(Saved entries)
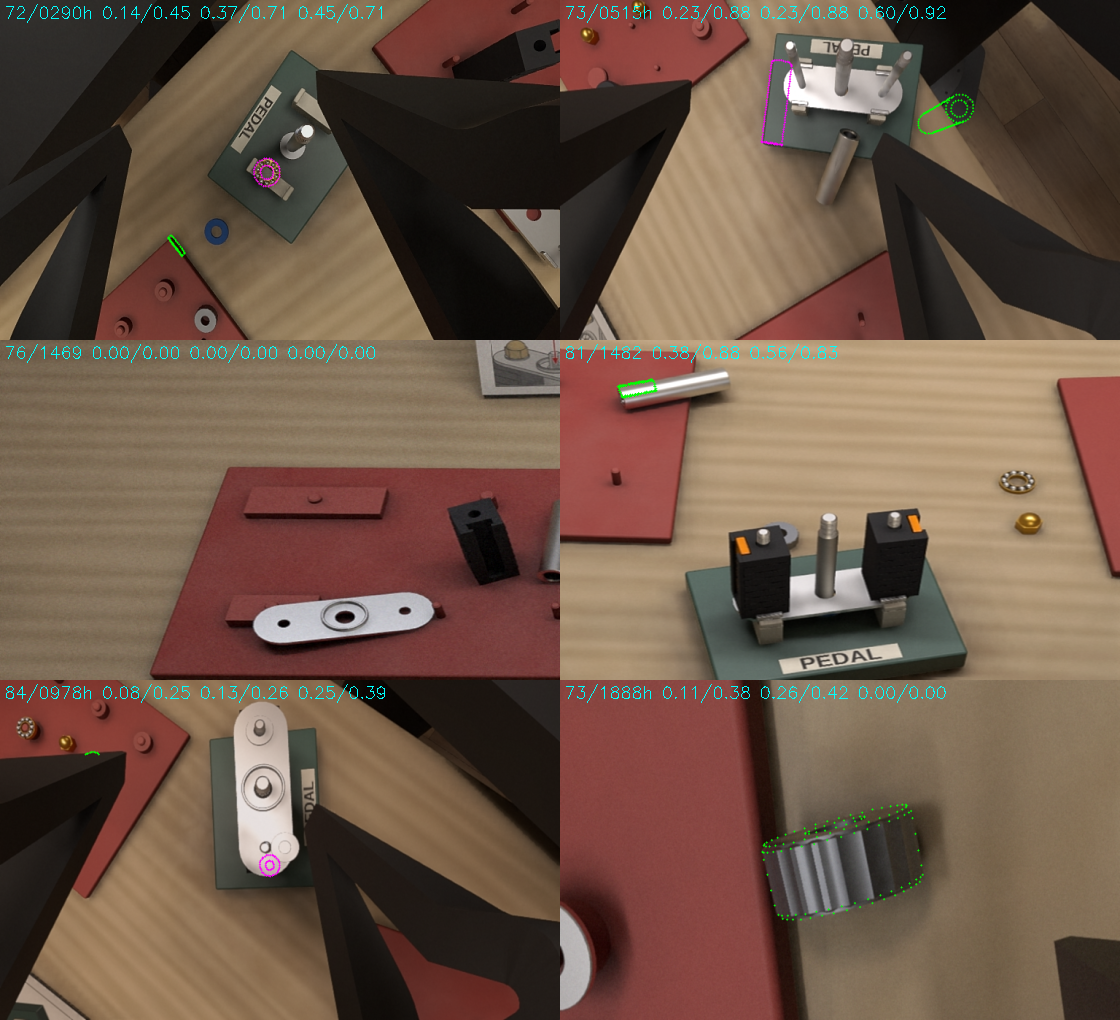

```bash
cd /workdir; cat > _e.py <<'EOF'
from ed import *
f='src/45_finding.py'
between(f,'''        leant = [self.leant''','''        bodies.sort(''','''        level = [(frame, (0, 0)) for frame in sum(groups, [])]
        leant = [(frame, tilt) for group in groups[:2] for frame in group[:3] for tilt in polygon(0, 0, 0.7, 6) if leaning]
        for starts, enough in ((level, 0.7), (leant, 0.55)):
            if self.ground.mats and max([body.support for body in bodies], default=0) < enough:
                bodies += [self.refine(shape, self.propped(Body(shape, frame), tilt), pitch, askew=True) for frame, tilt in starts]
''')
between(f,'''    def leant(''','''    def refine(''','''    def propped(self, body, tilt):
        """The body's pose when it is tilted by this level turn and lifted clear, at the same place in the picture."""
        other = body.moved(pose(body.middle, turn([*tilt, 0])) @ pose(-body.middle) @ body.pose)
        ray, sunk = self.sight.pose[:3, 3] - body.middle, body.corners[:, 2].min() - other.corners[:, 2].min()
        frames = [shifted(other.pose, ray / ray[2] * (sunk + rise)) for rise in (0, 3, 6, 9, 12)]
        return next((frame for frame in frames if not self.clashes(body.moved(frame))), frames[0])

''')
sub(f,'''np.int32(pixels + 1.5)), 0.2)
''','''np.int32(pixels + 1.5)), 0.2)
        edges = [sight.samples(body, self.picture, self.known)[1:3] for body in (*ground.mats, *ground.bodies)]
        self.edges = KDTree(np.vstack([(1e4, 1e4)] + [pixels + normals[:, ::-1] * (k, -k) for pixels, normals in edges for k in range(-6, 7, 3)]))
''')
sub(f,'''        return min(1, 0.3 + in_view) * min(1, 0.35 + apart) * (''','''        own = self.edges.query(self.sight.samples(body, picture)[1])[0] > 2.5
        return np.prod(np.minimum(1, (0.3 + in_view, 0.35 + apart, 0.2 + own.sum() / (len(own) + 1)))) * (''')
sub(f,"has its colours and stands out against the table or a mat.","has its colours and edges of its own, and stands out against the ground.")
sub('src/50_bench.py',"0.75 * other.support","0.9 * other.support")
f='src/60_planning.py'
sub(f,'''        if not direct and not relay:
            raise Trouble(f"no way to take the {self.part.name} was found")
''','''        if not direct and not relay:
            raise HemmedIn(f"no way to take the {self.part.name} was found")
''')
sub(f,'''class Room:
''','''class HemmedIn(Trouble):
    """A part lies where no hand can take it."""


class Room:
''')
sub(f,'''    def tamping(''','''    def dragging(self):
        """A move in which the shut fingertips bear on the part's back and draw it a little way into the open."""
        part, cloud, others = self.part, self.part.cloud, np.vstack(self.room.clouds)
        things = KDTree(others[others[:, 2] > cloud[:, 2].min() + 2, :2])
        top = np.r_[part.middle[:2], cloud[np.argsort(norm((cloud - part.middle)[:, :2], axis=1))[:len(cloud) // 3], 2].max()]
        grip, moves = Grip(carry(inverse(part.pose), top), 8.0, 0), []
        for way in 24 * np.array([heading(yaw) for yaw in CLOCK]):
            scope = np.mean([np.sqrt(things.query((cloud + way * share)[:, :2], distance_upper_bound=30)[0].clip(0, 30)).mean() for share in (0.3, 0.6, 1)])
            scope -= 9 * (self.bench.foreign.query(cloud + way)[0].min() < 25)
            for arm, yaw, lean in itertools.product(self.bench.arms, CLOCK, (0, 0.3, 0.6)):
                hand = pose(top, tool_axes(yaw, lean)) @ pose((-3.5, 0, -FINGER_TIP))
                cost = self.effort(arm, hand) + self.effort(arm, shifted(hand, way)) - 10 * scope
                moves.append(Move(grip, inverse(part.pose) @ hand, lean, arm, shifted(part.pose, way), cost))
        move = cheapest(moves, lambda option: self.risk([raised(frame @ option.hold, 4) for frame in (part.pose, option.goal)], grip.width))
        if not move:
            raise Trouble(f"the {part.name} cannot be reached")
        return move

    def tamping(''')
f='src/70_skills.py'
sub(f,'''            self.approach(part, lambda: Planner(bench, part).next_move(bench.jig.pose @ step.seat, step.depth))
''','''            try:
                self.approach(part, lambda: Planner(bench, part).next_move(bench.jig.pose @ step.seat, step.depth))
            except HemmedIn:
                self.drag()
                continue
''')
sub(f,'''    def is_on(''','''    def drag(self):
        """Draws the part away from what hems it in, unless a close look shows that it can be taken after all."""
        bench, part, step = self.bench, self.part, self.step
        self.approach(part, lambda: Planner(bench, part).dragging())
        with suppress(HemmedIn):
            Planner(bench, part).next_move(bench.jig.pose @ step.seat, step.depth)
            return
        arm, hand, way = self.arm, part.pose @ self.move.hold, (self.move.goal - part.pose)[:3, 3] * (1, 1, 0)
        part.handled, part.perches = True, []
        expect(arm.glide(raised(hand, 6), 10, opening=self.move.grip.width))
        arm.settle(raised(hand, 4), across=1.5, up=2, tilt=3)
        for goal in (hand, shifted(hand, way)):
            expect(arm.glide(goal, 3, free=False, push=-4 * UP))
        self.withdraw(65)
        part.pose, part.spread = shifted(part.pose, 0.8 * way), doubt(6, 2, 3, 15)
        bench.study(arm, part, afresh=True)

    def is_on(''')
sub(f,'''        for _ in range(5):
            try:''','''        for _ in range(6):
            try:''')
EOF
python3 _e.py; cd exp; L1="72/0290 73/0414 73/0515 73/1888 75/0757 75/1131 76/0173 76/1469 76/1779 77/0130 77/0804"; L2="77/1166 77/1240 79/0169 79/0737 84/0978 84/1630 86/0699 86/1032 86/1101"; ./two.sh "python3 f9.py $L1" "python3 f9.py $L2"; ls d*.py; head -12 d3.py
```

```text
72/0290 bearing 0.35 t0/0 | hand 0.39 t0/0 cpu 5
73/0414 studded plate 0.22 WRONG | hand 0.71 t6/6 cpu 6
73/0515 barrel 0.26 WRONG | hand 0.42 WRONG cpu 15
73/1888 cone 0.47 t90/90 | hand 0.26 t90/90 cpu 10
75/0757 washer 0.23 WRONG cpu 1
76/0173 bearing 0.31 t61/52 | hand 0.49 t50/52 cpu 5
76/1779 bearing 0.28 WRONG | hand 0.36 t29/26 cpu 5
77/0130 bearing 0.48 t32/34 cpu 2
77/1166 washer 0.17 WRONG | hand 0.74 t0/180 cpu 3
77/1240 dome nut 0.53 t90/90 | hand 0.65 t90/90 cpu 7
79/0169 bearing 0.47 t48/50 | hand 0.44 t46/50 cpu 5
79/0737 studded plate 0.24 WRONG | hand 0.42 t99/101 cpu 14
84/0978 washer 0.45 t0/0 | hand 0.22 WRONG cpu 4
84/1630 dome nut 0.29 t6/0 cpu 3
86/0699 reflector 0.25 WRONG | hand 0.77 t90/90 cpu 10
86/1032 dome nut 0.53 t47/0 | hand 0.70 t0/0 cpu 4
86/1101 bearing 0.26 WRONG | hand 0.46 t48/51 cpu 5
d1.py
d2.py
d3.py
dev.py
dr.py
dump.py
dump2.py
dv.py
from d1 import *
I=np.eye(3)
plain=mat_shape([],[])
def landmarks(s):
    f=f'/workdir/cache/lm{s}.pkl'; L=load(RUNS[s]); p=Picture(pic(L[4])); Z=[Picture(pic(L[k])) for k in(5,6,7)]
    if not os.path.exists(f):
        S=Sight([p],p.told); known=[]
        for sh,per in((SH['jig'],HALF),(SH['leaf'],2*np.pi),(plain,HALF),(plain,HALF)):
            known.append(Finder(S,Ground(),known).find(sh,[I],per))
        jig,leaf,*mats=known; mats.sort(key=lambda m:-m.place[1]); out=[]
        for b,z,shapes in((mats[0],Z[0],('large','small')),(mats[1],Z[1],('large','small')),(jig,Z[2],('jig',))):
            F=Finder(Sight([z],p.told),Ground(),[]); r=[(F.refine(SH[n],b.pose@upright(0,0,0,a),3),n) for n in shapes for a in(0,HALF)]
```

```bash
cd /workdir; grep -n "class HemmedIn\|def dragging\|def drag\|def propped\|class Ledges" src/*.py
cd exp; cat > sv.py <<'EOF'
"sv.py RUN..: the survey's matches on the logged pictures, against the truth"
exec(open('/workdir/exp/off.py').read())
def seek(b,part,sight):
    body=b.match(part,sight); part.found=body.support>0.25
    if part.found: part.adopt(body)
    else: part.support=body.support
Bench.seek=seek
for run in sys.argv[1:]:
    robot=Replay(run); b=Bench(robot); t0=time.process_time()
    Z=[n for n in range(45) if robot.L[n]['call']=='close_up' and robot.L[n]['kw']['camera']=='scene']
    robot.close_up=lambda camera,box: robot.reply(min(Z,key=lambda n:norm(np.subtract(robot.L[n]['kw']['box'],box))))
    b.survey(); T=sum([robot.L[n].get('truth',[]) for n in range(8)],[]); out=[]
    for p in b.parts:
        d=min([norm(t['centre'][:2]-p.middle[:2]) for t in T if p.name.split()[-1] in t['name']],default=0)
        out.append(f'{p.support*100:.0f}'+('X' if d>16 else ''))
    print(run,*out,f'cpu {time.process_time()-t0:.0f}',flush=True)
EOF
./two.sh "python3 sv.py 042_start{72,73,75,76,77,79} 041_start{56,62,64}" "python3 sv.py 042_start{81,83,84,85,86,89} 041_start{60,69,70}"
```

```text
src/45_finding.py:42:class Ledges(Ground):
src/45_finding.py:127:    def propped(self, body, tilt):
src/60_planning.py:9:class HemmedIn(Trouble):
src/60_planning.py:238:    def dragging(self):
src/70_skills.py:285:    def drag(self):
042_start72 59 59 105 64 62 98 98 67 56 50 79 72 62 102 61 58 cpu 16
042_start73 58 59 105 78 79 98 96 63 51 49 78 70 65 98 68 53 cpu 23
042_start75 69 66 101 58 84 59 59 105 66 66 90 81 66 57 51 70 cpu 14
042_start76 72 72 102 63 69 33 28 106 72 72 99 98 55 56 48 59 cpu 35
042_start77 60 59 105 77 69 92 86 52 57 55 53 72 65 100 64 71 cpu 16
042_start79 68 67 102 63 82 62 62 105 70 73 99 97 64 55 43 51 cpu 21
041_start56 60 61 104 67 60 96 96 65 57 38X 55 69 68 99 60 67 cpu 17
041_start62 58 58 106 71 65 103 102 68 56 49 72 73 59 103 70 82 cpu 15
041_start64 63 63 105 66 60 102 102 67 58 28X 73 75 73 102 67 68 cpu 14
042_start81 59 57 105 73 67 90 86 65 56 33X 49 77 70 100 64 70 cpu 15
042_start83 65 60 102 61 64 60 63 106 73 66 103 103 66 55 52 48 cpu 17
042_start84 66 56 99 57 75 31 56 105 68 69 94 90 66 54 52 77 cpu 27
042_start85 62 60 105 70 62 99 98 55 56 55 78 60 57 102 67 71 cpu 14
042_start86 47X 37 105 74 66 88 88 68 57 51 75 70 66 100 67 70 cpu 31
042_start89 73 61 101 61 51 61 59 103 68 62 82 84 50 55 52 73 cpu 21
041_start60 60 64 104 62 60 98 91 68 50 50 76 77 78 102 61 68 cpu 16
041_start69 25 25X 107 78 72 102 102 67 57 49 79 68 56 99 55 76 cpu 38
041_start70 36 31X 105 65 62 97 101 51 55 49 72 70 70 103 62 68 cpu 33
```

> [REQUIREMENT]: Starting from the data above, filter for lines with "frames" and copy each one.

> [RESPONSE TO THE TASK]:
        frames = [shifted(other.pose, ray / ray[2] * (sunk + rise)) for rise in (0, 3, 6, 9, 12)]
        return next((frame for frame in frames if not self.clashes(body.moved(frame))), frames[0])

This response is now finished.